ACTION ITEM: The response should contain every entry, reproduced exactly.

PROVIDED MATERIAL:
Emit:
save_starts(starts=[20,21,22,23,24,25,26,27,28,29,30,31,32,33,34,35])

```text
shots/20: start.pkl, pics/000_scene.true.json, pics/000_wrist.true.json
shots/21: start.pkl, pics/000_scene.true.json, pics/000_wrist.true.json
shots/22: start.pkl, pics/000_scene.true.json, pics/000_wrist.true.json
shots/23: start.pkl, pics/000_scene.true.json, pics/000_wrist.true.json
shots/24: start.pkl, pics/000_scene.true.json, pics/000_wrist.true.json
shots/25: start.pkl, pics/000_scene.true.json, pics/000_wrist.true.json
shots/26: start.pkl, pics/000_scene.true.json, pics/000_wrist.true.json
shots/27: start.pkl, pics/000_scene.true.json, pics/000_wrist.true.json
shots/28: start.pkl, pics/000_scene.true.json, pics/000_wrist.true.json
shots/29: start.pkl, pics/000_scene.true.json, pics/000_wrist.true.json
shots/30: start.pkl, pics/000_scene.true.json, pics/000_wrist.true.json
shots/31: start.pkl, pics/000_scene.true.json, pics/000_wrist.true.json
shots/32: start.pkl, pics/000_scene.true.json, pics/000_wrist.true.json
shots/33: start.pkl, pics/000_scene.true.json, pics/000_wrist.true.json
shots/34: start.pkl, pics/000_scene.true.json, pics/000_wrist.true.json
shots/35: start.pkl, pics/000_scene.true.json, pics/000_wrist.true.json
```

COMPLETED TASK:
Emit:
save_starts(starts=[20,21,22,23,24,25,26,27,28,29,30,31,32,33,34,35])

```text
shots/20: start.pkl, pics/000_scene.true.json, pics/000_wrist.true.json
shots/21: start.pkl, pics/000_scene.true.json, pics/000_wrist.true.json
shots/22: start.pkl, pics/000_scene.true.json, pics/000_wrist.true.json
shots/23: start.pkl, pics/000_scene.true.json, pics/000_wrist.true.json
shots/24: start.pkl, pics/000_scene.true.json, pics/000_wrist.true.json
shots/25: start.pkl, pics/000_scene.true.json, pics/000_wrist.true.json
shots/26: start.pkl, pics/000_scene.true.json, pics/000_wrist.true.json
shots/27: start.pkl, pics/000_scene.true.json, pics/000_wrist.true.json
shots/28: start.pkl, pics/000_scene.true.json, pics/000_wrist.true.json
shots/29: start.pkl, pics/000_scene.true.json, pics/000_wrist.true.json
shots/30: start.pkl, pics/000_scene.true.json, pics/000_wrist.true.json
shots/31: start.pkl, pics/000_scene.true.json, pics/000_wrist.true.json
shots/32: start.pkl, pics/000_scene.true.json, pics/000_wrist.true.json
shots/33: start.pkl, pics/000_scene.true.json, pics/000_wrist.true.json
shots/34: start.pkl, pics/000_scene.true.json, pics/000_wrist.true.json
shots/35: start.pkl, pics/000_scene.true.json, pics/000_wrist.true.json
```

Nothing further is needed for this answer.